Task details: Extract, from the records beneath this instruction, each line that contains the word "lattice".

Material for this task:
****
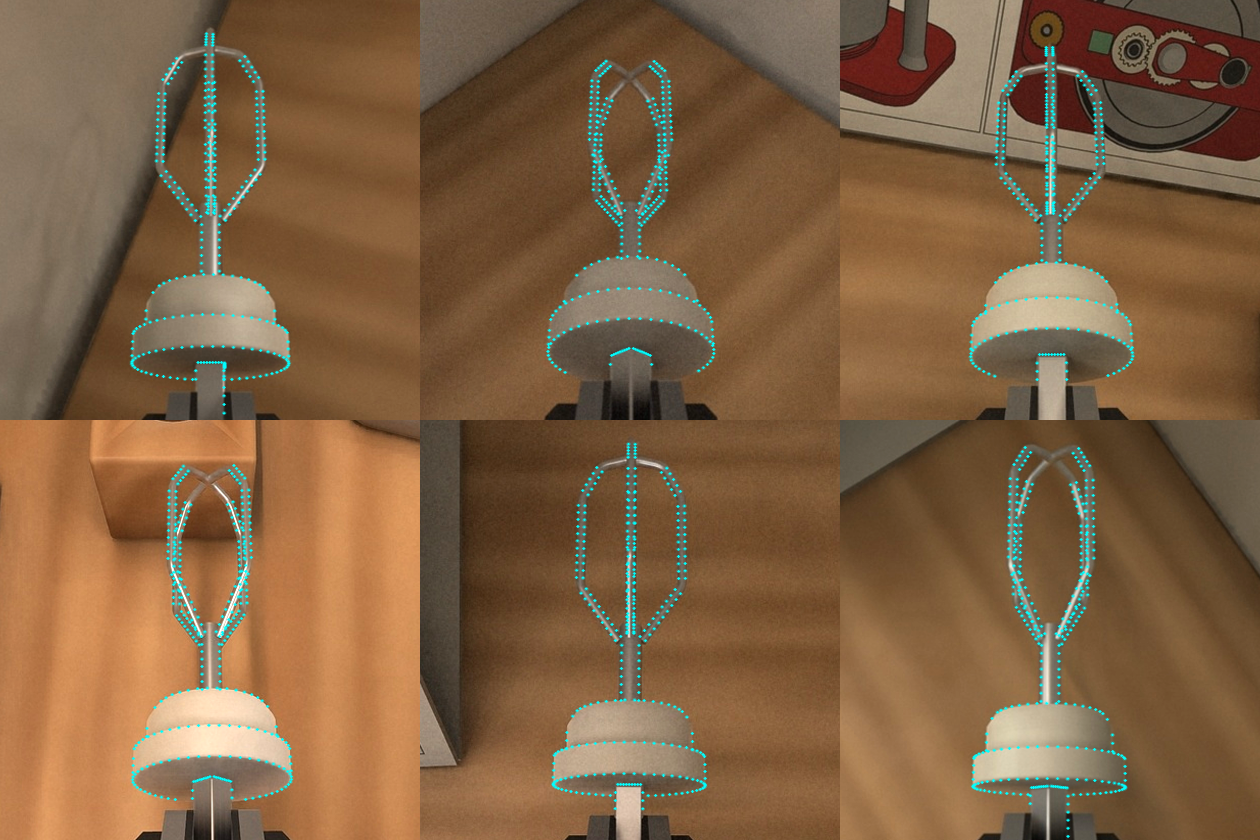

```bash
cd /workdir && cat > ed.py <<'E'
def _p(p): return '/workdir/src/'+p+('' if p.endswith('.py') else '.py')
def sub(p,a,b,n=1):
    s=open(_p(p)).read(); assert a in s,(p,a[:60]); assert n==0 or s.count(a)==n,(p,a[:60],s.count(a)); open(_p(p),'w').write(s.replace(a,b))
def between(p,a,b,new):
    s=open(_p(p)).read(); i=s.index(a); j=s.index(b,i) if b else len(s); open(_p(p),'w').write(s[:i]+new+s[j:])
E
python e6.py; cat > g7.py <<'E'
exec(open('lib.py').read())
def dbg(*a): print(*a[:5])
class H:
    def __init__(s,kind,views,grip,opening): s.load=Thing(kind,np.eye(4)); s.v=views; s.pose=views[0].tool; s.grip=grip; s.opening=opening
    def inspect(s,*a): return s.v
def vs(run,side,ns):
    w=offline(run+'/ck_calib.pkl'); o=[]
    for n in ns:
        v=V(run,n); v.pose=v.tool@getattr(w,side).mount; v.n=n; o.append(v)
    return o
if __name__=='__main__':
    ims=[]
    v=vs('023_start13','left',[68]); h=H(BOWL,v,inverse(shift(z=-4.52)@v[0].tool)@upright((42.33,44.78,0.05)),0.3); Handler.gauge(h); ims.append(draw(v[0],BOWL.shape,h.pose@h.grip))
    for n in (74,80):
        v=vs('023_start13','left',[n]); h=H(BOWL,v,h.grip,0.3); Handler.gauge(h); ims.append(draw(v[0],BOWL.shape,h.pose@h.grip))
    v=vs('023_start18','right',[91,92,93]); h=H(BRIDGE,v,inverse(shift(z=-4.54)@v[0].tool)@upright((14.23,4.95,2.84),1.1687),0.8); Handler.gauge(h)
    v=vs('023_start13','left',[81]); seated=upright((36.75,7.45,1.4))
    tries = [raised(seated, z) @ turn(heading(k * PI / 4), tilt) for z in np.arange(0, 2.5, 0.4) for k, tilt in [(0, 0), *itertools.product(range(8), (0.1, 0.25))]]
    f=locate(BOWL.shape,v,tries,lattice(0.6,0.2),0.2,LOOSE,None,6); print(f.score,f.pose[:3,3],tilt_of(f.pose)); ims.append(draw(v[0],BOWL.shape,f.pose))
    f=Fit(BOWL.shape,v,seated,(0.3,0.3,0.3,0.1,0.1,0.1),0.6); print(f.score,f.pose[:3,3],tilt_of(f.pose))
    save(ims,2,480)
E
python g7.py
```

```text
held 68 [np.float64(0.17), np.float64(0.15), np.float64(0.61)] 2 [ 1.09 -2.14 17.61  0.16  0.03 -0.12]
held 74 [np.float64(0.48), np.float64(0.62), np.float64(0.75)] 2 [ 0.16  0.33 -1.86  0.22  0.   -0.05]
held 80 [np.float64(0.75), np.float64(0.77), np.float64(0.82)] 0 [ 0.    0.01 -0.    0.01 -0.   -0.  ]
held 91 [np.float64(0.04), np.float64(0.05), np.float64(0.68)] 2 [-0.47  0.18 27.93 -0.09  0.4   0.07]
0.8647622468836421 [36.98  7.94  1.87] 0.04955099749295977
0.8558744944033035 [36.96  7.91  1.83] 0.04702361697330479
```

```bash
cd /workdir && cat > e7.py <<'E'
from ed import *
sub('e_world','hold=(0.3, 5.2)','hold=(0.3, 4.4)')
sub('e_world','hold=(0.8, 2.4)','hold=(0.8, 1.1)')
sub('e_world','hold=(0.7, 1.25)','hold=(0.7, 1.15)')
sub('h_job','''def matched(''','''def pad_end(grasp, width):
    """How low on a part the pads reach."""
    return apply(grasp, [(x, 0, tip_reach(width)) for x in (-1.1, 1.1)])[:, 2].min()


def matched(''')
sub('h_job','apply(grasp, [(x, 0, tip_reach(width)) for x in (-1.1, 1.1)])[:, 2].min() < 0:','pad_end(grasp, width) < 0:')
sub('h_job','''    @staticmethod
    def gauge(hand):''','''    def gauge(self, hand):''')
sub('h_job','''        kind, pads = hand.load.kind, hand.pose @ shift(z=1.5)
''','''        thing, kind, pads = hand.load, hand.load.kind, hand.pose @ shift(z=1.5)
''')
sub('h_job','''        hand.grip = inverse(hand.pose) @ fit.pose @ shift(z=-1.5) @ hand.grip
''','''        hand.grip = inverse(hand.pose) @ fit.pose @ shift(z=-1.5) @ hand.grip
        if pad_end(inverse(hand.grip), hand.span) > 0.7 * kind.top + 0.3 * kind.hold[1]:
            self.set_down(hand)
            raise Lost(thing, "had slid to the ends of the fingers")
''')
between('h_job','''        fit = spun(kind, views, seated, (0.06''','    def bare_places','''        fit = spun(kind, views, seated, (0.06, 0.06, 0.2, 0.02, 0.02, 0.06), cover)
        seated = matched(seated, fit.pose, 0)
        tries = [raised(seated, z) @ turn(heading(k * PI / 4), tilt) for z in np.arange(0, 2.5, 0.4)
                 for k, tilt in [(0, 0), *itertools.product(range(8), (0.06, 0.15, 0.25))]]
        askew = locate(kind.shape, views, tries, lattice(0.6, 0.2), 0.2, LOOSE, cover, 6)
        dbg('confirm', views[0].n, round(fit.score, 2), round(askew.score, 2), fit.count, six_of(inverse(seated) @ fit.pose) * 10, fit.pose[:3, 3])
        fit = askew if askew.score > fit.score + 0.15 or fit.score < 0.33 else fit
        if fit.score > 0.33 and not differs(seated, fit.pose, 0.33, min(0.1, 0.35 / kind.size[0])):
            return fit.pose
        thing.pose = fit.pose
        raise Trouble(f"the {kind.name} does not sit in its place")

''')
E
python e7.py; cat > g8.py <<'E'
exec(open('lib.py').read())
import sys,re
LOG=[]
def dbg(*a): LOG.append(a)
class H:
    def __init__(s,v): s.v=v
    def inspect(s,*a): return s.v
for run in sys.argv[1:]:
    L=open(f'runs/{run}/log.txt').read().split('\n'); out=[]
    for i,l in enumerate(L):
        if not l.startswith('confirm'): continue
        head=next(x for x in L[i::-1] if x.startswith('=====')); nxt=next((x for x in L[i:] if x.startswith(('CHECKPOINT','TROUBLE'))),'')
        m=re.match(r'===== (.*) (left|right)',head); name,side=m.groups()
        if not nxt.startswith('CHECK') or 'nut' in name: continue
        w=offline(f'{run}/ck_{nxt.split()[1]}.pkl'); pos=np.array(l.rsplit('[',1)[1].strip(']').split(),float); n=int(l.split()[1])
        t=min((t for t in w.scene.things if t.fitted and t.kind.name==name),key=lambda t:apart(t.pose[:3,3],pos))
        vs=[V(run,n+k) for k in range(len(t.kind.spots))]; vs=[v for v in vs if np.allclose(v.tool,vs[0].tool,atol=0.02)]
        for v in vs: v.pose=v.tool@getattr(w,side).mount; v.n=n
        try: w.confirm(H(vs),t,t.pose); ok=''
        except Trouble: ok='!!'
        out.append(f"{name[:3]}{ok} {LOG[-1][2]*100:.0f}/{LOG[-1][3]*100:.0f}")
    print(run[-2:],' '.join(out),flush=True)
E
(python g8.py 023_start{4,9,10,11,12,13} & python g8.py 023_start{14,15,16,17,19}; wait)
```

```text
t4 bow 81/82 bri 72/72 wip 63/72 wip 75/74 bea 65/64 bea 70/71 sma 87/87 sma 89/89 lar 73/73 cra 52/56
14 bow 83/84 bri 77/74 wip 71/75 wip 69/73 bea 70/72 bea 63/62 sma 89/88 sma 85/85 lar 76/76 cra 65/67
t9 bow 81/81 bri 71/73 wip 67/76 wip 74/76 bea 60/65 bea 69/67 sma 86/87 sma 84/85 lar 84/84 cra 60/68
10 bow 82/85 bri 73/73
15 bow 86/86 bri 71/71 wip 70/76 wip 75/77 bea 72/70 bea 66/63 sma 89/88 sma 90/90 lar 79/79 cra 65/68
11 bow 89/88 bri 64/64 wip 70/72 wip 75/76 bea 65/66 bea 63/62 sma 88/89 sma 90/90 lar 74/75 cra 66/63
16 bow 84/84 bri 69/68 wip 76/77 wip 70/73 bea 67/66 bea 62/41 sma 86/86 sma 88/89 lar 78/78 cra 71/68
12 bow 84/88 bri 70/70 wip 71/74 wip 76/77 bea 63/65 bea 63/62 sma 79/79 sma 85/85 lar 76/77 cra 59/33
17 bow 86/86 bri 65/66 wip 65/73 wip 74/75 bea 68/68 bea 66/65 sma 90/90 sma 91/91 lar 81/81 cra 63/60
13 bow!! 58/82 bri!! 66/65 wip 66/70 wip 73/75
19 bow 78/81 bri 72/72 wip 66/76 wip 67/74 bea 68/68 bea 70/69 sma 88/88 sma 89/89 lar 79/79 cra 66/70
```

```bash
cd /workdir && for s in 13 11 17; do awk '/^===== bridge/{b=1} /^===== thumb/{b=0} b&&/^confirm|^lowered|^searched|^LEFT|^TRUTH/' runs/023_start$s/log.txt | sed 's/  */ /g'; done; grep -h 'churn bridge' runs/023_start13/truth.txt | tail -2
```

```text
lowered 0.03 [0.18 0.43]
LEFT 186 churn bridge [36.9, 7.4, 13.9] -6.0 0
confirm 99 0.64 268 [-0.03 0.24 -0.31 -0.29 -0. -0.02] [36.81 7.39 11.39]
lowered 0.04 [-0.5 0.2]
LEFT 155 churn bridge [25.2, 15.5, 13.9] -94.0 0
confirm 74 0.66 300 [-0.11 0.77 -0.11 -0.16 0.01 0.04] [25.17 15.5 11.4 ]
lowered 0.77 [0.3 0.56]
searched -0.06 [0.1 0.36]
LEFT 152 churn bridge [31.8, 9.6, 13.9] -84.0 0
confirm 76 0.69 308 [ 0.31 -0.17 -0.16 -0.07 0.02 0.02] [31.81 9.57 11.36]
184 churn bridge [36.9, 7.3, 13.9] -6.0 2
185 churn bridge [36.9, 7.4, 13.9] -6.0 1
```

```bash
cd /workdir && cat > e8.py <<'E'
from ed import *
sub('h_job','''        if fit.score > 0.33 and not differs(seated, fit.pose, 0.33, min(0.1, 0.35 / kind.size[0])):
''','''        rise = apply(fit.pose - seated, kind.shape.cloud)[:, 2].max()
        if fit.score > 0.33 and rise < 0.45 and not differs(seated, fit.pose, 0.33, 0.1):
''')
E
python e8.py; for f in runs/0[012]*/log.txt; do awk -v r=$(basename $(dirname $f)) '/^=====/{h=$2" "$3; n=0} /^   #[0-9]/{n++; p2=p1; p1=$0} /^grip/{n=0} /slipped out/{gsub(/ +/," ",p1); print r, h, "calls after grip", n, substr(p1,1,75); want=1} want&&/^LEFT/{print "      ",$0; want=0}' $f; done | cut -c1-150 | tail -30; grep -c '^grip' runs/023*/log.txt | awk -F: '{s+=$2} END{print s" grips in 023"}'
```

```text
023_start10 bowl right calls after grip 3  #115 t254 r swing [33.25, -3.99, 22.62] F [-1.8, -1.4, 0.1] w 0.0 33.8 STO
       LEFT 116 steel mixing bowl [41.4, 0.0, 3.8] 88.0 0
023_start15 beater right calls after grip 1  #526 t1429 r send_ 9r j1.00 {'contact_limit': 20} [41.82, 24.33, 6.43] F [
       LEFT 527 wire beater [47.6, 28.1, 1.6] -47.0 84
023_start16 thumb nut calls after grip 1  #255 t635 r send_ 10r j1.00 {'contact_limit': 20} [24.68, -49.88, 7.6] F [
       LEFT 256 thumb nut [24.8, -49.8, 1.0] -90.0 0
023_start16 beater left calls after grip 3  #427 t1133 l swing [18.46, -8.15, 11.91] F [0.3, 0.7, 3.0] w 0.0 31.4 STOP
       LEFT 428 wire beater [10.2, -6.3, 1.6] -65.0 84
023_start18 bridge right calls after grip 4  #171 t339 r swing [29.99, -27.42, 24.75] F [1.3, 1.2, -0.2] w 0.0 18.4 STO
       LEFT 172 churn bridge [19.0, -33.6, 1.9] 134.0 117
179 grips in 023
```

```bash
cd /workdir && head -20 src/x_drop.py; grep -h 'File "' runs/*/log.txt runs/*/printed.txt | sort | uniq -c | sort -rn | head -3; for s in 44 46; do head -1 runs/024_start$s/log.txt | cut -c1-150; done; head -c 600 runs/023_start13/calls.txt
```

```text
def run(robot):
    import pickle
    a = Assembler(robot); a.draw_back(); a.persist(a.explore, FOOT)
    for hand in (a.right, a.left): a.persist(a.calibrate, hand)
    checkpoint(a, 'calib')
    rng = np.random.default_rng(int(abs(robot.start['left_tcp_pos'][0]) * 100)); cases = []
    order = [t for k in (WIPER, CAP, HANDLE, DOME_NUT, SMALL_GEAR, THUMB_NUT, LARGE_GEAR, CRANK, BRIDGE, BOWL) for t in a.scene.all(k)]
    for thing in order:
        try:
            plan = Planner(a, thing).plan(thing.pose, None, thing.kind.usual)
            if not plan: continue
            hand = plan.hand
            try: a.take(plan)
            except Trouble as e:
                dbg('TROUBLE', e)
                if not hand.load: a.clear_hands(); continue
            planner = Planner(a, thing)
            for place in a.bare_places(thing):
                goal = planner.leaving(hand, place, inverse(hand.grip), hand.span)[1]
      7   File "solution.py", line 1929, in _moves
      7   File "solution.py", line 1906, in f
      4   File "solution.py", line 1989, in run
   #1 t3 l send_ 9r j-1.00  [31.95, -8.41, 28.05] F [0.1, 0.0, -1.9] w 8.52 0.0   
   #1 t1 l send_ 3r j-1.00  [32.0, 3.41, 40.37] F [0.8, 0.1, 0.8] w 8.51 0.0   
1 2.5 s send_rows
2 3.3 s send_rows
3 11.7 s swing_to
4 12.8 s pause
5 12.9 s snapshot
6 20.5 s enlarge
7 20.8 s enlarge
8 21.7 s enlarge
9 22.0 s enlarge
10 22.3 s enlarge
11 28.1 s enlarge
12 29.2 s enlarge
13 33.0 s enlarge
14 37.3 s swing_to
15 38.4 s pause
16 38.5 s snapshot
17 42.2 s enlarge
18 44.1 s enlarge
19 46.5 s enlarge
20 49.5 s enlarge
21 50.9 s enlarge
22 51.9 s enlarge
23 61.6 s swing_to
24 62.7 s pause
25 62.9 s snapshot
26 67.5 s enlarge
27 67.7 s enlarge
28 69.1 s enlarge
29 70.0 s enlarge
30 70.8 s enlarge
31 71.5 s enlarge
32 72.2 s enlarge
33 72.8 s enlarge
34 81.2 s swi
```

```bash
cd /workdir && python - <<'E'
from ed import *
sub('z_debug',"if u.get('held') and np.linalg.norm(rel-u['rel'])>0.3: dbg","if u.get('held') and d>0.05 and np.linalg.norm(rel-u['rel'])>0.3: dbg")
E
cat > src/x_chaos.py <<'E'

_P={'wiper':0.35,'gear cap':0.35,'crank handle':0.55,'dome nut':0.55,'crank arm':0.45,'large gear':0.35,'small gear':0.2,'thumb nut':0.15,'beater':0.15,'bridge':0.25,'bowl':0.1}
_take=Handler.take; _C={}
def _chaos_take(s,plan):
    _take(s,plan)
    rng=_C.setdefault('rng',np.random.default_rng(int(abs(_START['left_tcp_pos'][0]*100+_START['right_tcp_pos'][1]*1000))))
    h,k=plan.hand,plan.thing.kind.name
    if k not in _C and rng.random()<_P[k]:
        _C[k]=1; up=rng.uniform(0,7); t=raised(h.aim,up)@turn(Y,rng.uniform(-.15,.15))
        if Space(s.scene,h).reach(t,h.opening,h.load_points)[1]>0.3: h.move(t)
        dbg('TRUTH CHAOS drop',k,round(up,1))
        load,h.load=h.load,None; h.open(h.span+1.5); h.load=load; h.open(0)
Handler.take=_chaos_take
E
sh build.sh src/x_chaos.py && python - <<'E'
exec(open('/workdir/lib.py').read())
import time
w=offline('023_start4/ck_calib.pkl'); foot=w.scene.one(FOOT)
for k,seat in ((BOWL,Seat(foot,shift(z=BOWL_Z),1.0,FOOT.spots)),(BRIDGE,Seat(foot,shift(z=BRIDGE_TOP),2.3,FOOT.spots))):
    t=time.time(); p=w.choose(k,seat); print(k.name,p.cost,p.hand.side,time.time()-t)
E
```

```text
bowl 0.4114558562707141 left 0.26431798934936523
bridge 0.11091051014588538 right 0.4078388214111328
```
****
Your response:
    f=locate(BOWL.shape,v,tries,lattice(0.6,0.2),0.2,LOOSE,None,6); print(f.score,f.pose[:3,3],tilt_of(f.pose)); ims.append(draw(v[0],BOWL.shape,f.pose))
        askew = locate(kind.shape, views, tries, lattice(0.6, 0.2), 0.2, LOOSE, cover, 6)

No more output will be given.